It is therefore the object of the present invention to look at feedstock which would firstly meet the criteria of forming a product with the right blend of components but would also be producible from a relatively inexpensive and commercially available raw material. One such feedstock is the mixture of olefins from a Fischer Tropsch synthesis which is readily available.
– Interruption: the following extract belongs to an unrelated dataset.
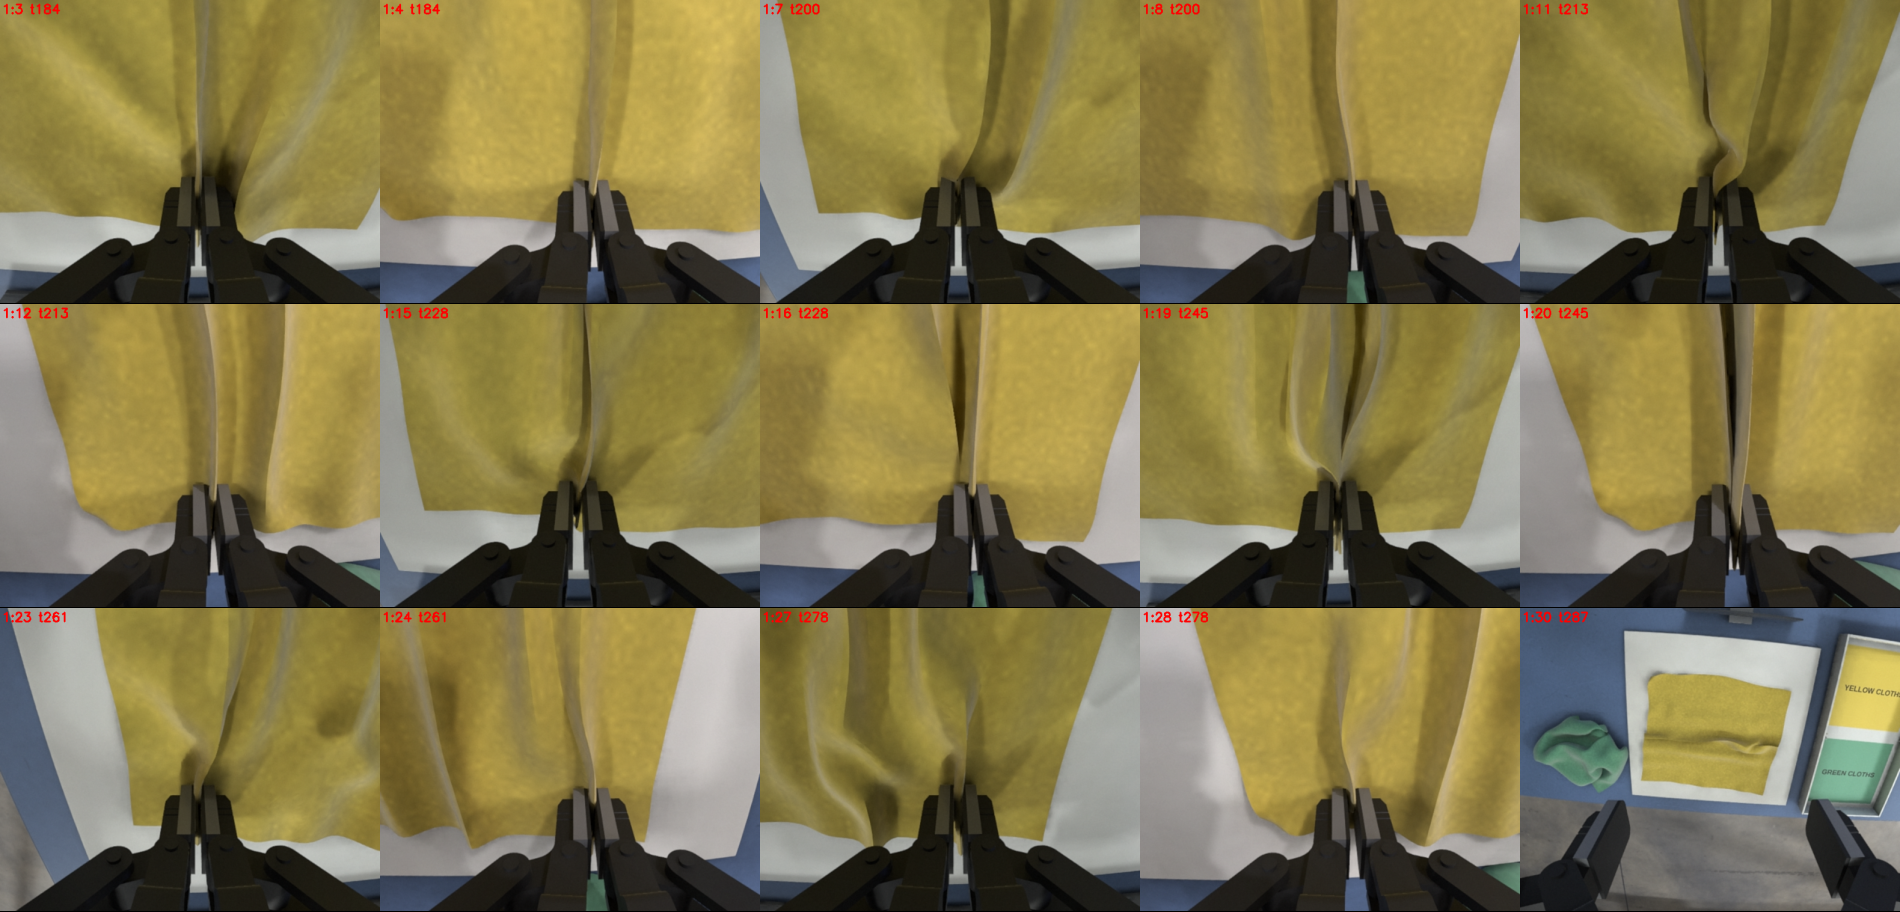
However, the choice of the feedstock alone is insufficient to achieve this objective since it is also necessary to identify a catalyst system and the oligomerisation conditions which would give rise to the right blend of oligomers.
It has now been found that commercially available olefinic feedstock comprising C7-C9 olefins but which are substantially free of hexenes can be oligomerised to oligomers which can match the properties of those derived from feedstock which contain hexenes.
Accordingly, the present invention is a process for the production of lubricating oils having a viscosity index of at least 120 and a pour point of -45°C or less, said process comprising (a) oligomerizing an olefinic feedstock in the presence of an oligomerization catalyst comprising an alkyl aluminium halide and an alkyl halide to form a lubricating oil, (b) separating the lubricating oil from the oligomerization catalyst, (c) optionally catalytically hydrogenating the lubricating oil in the presence of hydrogen to improve the oxidation stability thereof and (d) recovering the lubricating oil so formed, characterised in that

i. the olefinic feedstock is substantially free of hexenes and comprises a mixture of olefins having 7 to 9 carbon atoms, the amount of heptenes in said mixture being at least 30 % w/w as herein defined
ii. the mole ratio of the alkyl halide to the alkyl aluminium halide in the oligomerisation catalyst is in the range from 1.0:1 to 20:1 and
iii. the oligomerisation reaction is carried out at temperatures at or below 50°C.

The olefinic feedstock is substantially free of hexenes, ie the feedstock has no more than 2% w/w of hexenes, suitably less than 1% w/w and preferably less than 0.5% w/w, and comprises a mixture of olefins having 7 to 9 carbon atoms. In this mixture, the amount of heptenes is at least 30% w/w and may contain in addition octenes and/or nonenes. The olefinic feedstock may contain, in addition to the heptenes, octenes and/or nonenes, other olefins such as eg butenes, pentenes, decenes or higher olefins, preferably 1-decene, provided that the amount of heptenes in the mixture is at least 30% w/w of the total of heptenes, octenes and nonenes in said mixture. In such a mixture the amount of heptenes is preferably from 40 to 75 % w/w, more preferably from 45% to 70% w/w. The olefins in the olefinic feedstock used in general and the heptenes, octenes and nonenes in particular, are preferably 1-olefins. A particularly preferred example of such a feedstock is the olefin stream formed by the Fischer Tropsch synthesis operated in a manner so as to give an olefinic feedstock which comprises a mixture of C7, C8 and C9 1-olefins in a ratio by weight per cent of these respective 1-olefins ranging from 40 to 45 : 30 to 35 : 20 to 25. It is known, for instance, Gasol derived by FTS and described in "Mono-olefins Chemistry & Technology", by F Asinger, page 1089 (1968), published by Pergamon Press, contains about 50% but-2-ene and is said to give poor lubricating materials on polymerization with aluminium chloride. Thus, any unspecified product mix of an unspecified FTS is unlikely to be suitable as feedstock for the process of the present invention.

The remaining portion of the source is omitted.